O coletivo de juízes deu como provado a maior parte dos factos que constam na acusação do Ministério Público e, em relação à existência de um punhal, o tribunal considerou que “foi produzida prova abundante de que Odair não tinha qualquer faca”. “Nem o colega que o acompanhava, nem as restantes testemunhas, mais ninguém viu qualquer lâmina, qualquer faca no momento em que acontecem os disparos”, disse a juíza, acrescentando que “houve uma legitima defesa, mas com excesso de meios”.
Ao longo do julgamento, foram ouvidas várias testemunhas no Tribunal de Sintra, incluindo agentes da PSP que estiveram na Cova da Moura na madrugada da morte de Odair Moniz, vizinhos que assistiram ao momento em que Odair Moniz caiu no chão depois de ser atingido com dois tiros e inspetores da Polícia Judiciária que participaram na investigação.
Durante o julgamento, o coletivo de juízes, o procurador do Ministério Público e os advogados tentaram perceber, através do depoimento das testemunhas, se Odair Moniz tinha uma faca e se usou essa faca para ameaçar os agentes.
Entre os agentes da PSP, alguns afirmaram ter visto uma faca junto ao corpo de Odair Moniz, enquanto outros garantiram não ter visto tal objeto.
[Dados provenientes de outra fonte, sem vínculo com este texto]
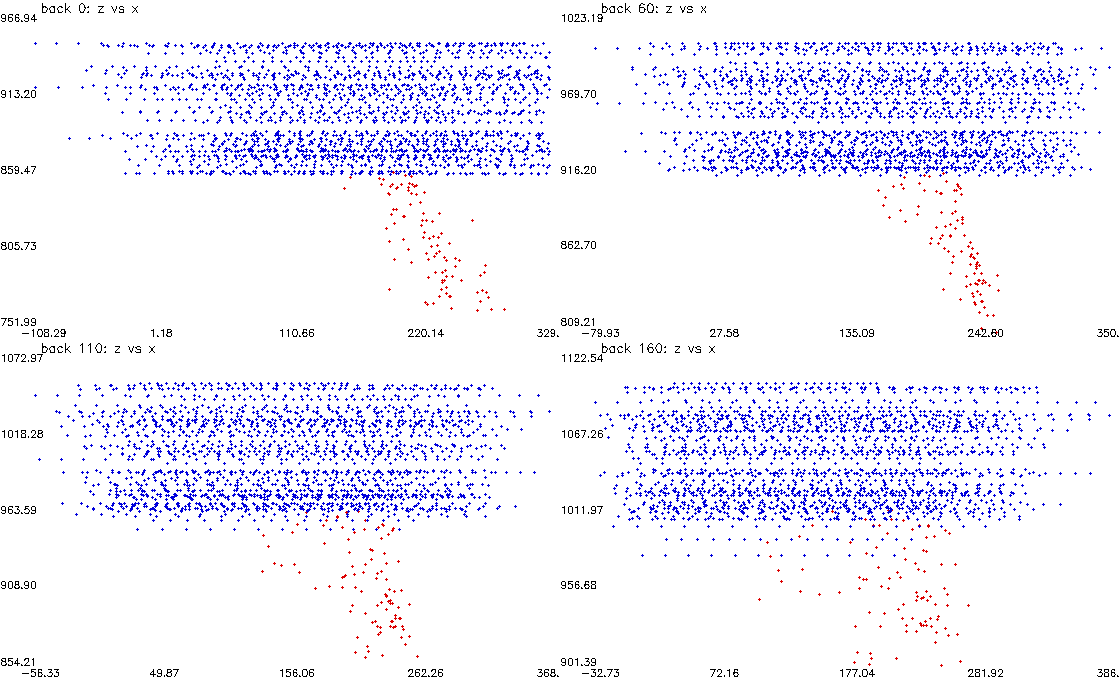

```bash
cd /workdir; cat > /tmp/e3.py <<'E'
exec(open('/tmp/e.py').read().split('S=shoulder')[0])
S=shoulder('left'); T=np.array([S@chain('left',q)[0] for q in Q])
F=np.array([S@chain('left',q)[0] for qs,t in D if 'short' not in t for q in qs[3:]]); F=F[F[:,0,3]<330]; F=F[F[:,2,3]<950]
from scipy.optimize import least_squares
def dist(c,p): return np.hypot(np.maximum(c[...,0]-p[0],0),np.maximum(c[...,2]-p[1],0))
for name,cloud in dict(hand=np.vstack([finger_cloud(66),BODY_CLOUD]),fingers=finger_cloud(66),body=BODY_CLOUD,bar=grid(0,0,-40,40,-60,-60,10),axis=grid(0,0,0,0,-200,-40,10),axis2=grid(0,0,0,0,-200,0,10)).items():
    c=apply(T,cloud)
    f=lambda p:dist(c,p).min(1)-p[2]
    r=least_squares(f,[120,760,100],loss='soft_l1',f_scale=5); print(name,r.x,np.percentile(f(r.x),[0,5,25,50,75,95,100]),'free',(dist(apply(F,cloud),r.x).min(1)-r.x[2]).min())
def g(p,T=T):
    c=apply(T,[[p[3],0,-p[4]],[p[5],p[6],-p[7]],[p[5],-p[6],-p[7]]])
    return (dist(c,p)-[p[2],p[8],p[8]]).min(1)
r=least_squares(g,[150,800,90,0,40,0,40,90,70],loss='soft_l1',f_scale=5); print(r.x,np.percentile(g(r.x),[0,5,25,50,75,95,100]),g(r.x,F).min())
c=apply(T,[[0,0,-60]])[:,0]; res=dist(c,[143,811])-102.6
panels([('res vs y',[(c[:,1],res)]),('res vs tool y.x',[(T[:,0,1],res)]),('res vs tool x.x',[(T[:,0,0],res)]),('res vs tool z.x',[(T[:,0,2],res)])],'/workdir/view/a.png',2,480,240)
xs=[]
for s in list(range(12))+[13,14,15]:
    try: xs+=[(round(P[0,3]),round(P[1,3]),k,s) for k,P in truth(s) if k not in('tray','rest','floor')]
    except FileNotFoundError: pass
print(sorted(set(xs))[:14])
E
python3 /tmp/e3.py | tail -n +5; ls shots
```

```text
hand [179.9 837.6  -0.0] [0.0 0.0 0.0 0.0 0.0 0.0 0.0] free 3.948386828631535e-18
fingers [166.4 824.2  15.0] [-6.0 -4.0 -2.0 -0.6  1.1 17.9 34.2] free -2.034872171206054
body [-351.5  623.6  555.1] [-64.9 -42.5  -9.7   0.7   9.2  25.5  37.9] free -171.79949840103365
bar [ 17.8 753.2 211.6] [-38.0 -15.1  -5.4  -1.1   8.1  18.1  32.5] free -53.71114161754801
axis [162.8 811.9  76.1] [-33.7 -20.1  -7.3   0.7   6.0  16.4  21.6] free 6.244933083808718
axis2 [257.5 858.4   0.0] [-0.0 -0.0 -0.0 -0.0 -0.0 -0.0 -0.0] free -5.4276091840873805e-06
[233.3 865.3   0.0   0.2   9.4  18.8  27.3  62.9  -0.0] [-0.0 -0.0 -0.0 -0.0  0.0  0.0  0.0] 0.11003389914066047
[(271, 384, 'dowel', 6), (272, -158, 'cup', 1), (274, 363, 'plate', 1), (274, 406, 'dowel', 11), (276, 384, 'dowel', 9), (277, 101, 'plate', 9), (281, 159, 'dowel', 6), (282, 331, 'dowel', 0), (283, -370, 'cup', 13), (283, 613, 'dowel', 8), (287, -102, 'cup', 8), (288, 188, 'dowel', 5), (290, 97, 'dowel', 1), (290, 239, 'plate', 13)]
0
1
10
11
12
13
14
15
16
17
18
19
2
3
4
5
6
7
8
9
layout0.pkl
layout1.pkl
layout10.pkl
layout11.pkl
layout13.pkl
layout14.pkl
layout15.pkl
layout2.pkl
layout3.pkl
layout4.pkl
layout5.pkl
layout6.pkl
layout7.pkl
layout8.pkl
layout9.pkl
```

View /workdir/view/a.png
Da parte da PJ, as testemunhas afirmaram não existir qualquer vestígio biológico ou impressão digital de Odair Moniz na faca encontrada no local, o que torna, segundo os inspetores, muito pouco provável que o homem cabo-verdiano tenha utilizado a faca.
Já do lado da defesa do agente Bruno Pinto, o advogado Ricardo Serrano Vieira defendeu que deve ser acrescentada à acusação a existência de uma faca, considerando que este facto "foi habilmente retirado da acusação".
Ricardo Serrano Vieira explicou, durante as alegações finais, que é possível ver um reflexo nas imagens captadas pelas câmaras de vigilância e que esse reflexo corresponde a uma faca e voltou a questionar as perícias feitas pela PJ.